The baboons perch gingerly in the Knob Thorns browsing greedily on tasty flowers.
The Marula trees stand majestic in their grassy settings showing an odd tendency for new leaves to appear on just one branch at a time.

Leopard in the Sabi Sand Reserve

Ribs stand out on the impala as they drink – even they feel the lack of forage at this time of the year.
Jackal Berry Trees reach to the sky from the drainage lines shimmering yellow in their cloaks of old leaf.
“Dust devil” whirlwinds spring up at random causing momentary, dusty mayhem.

Cool nights, cool breezes alternate with blazingly hot days where winds blow straight from the “furnaces” of the Kalahari.
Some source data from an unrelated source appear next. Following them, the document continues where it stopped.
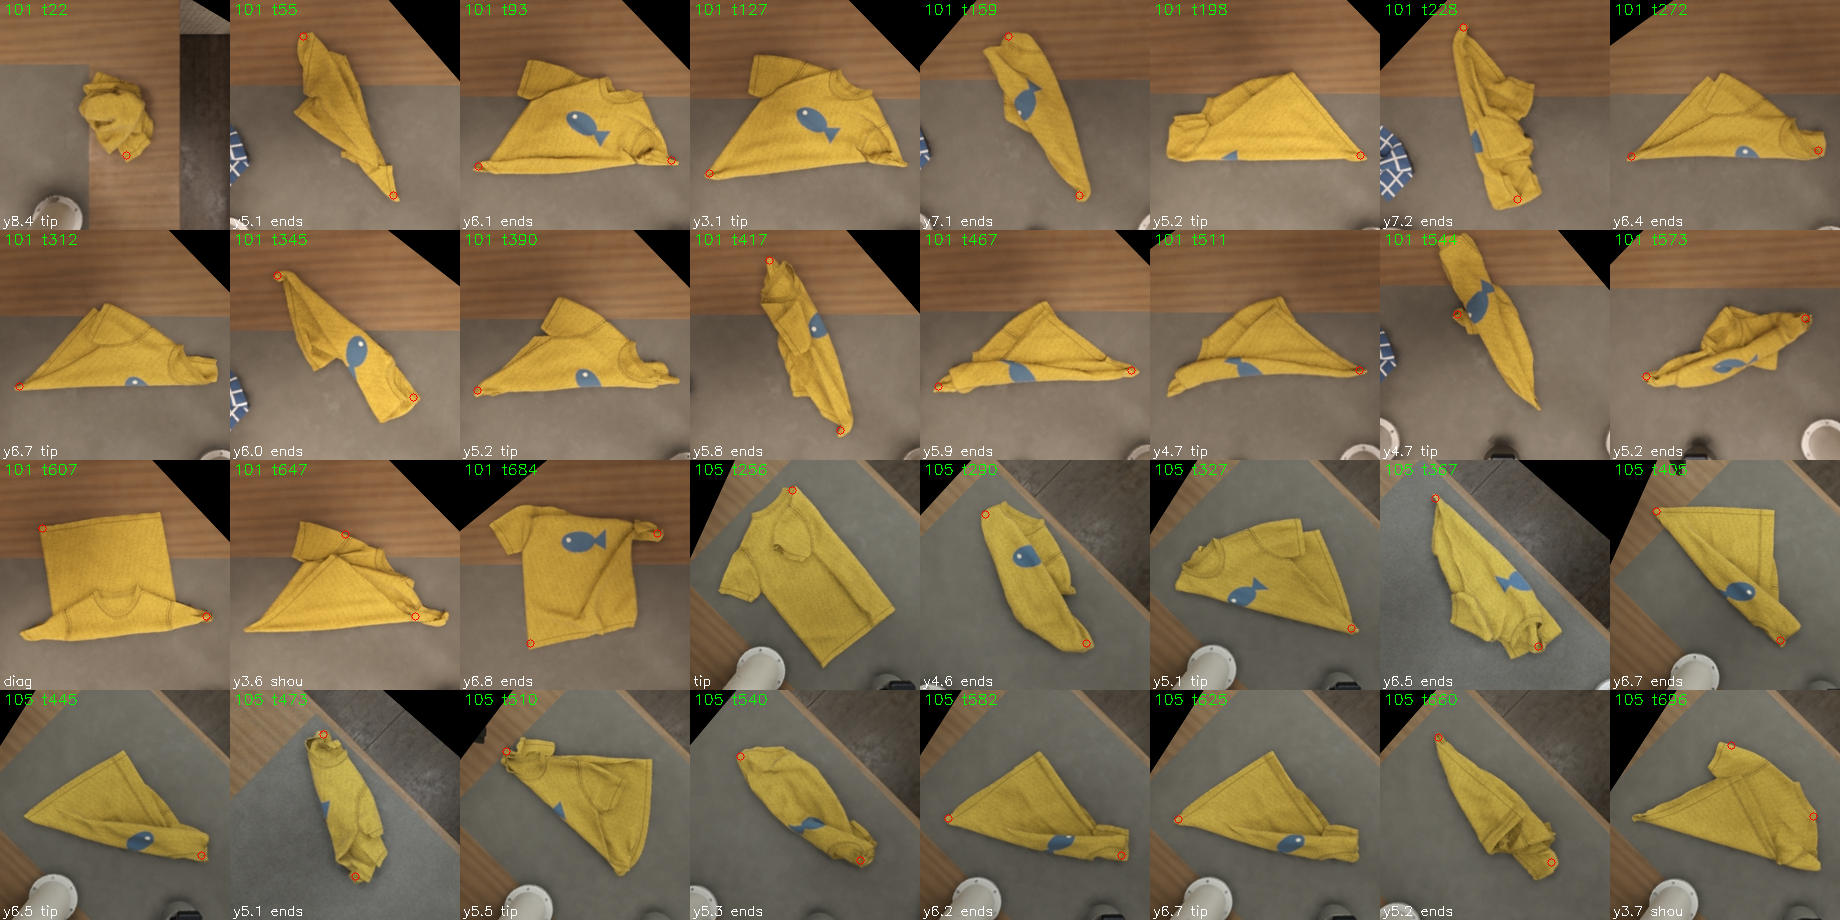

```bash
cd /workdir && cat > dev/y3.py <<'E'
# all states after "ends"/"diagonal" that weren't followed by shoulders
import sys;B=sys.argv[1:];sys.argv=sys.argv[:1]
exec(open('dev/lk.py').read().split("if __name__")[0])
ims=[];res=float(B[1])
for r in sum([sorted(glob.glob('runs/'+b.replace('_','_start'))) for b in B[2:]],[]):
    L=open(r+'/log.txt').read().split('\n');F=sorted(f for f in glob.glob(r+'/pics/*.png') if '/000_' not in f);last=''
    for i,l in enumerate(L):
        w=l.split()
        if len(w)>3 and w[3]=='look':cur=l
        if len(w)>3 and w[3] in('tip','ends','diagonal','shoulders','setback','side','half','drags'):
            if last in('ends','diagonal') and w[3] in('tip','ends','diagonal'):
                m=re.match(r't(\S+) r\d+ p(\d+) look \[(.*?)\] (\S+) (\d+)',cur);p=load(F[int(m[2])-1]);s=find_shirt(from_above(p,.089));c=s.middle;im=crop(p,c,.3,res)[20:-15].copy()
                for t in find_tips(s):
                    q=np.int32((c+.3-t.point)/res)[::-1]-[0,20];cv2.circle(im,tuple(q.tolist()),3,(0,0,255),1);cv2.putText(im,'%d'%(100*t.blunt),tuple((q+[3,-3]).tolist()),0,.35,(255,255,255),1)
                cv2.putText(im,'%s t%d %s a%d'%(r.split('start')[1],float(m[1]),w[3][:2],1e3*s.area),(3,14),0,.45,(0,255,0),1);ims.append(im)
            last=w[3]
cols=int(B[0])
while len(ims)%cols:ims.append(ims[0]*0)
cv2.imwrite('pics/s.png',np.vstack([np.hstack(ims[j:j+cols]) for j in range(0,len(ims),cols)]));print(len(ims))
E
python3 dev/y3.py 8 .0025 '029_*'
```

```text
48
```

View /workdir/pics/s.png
Immature Martial Eagle, on a kill

Many birds are in their mating pairs, notable among them the Bateleur, Tawny and Martial Eagles. 
In the distance a Secretary Bird balances precariously on it’s tree top nest and closer by, one can glimpse a White Backed Vulture chick raising it’s head to mother.
The Fish Eagle feasts on a catfish trapped in the last muddy pool of a dry waterhole.

Hippo at Lake Panic

The sky has turned a pale, dusty grey, stained by the smoke of the endless grass fires on the Great Escarpment and the dust blown up from the dry and thirsty earth
…………………….. when will the rains arrive?




1 comment:

Dirk Unkelbach said...

Very nice! It is, as always, a pleasure to read and reread your newsletters and blogs, not to mention the pictures. Keep it up :). Hopefully I will be able to hook up with you very soon again to roam the SA bush. Before that I will go go camping in the Masai Mara/Kenya for 2 weeks in January (lol). Dirk (Karongwe)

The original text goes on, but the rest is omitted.